Investors sue Coinbase alleging unregistered sale of securities

In this post:

  • Coinbase sued for allegedly selling unregistered securities.
  • Investors claim losses due to misleading statements by Coinbase.
  • The lawsuit is part of the regulatory challenges facing cryptocurrency exchanges.

A lawsuit has been filed against the crypto trading firm Coinbase. The company is accused of selling and offering securities to the public without having the necessary registration.

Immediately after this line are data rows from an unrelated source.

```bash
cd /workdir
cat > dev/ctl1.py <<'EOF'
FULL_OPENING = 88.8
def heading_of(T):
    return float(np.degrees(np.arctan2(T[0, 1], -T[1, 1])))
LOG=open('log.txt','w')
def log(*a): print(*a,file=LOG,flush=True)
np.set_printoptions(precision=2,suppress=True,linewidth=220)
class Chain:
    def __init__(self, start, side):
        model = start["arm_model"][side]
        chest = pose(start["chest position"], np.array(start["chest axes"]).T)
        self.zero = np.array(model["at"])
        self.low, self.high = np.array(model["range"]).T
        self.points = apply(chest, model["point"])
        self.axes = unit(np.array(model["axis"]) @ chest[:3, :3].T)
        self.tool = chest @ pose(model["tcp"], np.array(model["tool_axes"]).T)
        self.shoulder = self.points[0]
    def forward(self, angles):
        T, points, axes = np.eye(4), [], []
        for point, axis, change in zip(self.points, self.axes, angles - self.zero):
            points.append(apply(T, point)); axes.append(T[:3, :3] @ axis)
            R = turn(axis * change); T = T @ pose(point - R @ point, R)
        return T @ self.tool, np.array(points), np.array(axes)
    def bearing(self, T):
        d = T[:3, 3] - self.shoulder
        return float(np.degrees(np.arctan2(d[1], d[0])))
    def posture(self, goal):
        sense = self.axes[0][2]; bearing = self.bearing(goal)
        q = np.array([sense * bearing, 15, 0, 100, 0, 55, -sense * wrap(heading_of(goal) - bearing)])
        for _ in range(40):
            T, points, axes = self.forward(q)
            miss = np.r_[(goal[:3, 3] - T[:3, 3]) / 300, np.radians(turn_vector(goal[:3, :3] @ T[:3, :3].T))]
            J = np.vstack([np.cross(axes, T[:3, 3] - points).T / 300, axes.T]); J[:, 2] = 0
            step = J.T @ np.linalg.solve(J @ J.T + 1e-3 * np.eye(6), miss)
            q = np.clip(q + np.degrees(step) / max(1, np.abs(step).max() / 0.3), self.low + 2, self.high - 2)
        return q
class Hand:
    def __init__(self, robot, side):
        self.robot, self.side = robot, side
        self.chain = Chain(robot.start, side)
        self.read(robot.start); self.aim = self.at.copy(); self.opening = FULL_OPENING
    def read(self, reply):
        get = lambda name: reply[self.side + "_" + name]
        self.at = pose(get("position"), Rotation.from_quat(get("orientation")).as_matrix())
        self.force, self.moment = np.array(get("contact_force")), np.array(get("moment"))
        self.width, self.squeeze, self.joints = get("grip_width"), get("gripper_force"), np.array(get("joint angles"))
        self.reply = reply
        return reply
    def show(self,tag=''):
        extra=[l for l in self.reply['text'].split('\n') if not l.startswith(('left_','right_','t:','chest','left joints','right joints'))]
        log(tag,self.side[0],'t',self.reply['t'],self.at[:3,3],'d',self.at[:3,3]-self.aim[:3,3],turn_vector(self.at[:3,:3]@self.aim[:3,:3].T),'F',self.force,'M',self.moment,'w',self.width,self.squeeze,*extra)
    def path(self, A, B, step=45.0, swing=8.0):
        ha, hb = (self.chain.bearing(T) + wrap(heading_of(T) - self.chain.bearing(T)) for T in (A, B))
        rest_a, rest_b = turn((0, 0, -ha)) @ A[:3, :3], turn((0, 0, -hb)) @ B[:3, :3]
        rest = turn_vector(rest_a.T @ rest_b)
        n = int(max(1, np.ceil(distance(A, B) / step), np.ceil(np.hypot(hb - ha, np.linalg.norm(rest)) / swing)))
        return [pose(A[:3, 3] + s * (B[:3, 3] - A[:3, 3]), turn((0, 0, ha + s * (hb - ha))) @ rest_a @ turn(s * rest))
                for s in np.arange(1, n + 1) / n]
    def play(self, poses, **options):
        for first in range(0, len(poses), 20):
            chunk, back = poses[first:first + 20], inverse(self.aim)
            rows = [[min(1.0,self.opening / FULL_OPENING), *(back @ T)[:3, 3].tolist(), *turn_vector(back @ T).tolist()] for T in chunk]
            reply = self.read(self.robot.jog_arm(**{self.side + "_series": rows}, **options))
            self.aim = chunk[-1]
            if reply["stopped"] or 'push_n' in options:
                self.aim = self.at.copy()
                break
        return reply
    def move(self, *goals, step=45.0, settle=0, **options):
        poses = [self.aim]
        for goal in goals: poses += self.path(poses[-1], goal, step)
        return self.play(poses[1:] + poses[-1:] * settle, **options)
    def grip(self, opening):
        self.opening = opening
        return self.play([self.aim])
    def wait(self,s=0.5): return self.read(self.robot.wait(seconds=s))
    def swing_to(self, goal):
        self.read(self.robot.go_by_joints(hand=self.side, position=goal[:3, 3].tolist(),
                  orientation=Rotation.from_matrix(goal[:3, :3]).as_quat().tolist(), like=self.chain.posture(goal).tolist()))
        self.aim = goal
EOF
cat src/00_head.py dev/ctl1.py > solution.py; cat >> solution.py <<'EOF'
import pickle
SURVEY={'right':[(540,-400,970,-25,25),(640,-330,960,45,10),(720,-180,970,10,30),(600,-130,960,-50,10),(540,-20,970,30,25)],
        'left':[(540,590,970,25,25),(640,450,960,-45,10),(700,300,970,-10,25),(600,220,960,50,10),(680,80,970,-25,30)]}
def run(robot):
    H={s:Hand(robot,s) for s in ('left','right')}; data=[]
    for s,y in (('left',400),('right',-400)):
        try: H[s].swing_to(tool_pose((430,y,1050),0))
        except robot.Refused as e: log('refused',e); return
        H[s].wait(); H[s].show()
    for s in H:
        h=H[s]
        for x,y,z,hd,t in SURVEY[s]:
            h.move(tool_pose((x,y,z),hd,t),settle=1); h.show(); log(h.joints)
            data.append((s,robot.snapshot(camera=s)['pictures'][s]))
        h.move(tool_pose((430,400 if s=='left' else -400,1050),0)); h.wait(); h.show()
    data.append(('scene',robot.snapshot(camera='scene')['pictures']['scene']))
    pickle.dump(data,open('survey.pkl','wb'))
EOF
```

The lawsuit, brought by private complainants, concerns Coinbase’s misleading statements regarding some cryptocurrencies offered on Its platform, which consequently resulted in big losses for investors who are not in any way affiliated with Coinbase.

Allegations and Claims against Coinbase

The complainant names several crypto-assets like Algorand (ALGO), Decentraland(MANA), Solana(SOL), Stellar(XLM), Tezos(XTZ), Uniswap(UNI), Polygon(MATIC), and Near Protocol(NEAR) that were not registered with Securities and Exchange Commission and were not-exempt from security laws. Investors assert that this was done using many methods like site promotion, social media marketing, traditional marketing, and even television commercials so that people, in turn, would buy into the investment system.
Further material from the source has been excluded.